Analise hesitated. Maddog was watching her carefully. ‘Yes. I have. I killed a bird when I was a child—pulled the life from its body and helped it die. It was injured and dying anyway. More recently, I killed a man who was going to kill me, or worse.’ She sat up straighter on the stool. ‘I don’t want to kill anyone else by accident.’

The alchemist raised his eyebrows, a knowing smile tugging at his mouth. ‘What about on purpose? I heard through the grapevine that you’re a little unhappy with a certain someone. I don’t blame you, of course. If someone lied to me that way, death might be the preferred option.’

Analise glared. ‘The grapevine has a big mouth.’

He chuckled. ‘Alright, no personal questions.’

‘What did you mean about giving life?’ she asked. ‘A death witch can take it, can guide a soul to the next world, but we cannot give life.’

Charles looked at her. ‘Are you sure about that?’

Analise pulled the book Blackwood had given her from beneath her bed. She stared at it, wondering whether this was the right thing to do, then crawled onto the bed with it.
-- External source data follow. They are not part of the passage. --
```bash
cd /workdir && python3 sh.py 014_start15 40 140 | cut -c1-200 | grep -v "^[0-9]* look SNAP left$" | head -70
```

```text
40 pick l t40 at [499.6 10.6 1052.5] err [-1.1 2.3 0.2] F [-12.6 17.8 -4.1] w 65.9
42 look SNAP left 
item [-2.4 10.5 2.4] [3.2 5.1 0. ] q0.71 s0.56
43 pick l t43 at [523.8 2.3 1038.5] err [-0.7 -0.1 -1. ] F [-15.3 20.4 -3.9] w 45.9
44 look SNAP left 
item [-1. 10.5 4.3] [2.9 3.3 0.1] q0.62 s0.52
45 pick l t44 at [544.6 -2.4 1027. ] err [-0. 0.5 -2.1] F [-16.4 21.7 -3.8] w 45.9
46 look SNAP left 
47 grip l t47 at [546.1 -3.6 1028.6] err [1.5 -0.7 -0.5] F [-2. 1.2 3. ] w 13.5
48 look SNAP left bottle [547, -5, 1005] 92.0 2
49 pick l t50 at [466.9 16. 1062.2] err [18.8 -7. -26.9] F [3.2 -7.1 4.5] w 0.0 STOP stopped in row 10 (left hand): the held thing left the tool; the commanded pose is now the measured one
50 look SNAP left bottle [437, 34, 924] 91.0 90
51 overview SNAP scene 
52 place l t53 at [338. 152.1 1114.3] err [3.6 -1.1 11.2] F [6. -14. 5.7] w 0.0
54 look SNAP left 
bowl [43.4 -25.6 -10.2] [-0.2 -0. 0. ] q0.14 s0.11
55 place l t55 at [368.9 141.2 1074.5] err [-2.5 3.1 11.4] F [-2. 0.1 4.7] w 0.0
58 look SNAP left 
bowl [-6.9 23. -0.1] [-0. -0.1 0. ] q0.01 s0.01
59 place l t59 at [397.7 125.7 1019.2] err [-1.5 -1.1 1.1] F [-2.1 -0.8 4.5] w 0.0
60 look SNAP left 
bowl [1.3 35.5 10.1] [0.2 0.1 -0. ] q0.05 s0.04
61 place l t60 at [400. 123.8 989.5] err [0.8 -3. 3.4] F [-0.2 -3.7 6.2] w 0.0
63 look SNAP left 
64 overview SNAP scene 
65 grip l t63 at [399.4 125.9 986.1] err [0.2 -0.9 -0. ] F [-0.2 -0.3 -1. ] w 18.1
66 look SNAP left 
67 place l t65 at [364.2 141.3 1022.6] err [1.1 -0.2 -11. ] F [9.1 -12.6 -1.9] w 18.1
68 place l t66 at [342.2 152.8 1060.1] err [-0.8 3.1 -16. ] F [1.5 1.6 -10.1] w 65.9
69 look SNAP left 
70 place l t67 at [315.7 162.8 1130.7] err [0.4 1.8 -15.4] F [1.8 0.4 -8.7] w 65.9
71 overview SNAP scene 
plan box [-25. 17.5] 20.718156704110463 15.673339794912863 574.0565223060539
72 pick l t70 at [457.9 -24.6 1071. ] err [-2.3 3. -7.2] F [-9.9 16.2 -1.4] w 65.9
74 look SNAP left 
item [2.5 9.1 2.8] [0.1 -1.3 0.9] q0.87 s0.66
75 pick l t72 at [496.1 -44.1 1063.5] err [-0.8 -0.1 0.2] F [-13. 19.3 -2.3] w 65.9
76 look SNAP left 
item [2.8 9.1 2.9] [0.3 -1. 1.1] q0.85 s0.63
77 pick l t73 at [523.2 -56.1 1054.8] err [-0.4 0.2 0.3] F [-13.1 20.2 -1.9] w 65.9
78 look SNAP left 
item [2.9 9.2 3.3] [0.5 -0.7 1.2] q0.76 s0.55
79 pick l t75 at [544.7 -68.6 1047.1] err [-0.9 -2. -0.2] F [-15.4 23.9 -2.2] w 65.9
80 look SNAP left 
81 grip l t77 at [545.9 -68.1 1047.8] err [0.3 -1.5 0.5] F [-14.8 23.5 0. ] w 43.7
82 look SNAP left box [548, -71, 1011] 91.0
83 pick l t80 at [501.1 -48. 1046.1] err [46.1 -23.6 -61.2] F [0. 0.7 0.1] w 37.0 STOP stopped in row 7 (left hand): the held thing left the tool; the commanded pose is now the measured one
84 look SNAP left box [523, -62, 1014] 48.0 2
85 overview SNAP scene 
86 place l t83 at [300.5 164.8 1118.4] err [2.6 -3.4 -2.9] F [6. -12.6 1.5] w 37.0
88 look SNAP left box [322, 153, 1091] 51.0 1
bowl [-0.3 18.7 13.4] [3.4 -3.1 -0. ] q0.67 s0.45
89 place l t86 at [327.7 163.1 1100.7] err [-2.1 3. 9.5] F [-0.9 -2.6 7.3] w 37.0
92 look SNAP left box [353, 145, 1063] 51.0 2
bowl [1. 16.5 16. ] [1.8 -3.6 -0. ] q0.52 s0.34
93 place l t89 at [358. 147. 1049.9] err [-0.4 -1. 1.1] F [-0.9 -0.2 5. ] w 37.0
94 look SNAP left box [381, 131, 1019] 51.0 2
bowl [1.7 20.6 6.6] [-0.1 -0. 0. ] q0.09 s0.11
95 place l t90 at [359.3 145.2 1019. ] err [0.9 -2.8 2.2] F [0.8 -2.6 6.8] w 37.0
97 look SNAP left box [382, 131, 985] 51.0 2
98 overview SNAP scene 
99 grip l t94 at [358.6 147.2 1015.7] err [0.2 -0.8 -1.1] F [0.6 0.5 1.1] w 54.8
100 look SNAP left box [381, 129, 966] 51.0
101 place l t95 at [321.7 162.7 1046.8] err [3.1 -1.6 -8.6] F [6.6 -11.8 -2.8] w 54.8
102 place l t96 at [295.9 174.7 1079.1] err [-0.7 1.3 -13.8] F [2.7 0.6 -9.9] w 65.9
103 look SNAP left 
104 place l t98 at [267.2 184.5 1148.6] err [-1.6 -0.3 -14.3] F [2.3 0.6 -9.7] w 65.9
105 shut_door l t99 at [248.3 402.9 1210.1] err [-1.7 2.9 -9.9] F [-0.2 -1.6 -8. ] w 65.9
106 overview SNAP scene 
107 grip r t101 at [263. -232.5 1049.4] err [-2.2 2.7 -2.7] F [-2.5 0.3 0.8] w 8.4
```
Sitting cross-legged, she took a deep breath and opened it.

She had questions that alchemy and science could not answer. Perhaps the Church could.

Charles hinted that death magic was also about life, that life and death were two sides of the same coin. Analise had never heard anyone else refer to her magic like that. She’d always known death witches were not the only ones to see spirits; Charles said she was clairaudient, which meant so were the mediums and seers and anyone who dabbled in the other side, the soothsayers and druids of a time long gone. Being able to take life was unique to a Daughter of Lilith.

According to Charles, if someone had enough understanding of how the body worked, they would know the way the body acted in those moments before death. The stopping of the heart, either slowly or abruptly. The cooling of the blood and, eventually, flesh and organs.

If someone knew how to cause death, could they not reverse it?

But even if someone could bring a soul back from the other side and somehow guide it back into its body, should they?

She’d learnt more about her magic after one conversation with an alchemist—who she was certain was not entirely sane—than she had over the last twenty-five years of her life. All Analise had was rumour and conjecture, things she picked up on the streets and things the nuns told her. She’d never spoken to another death witch.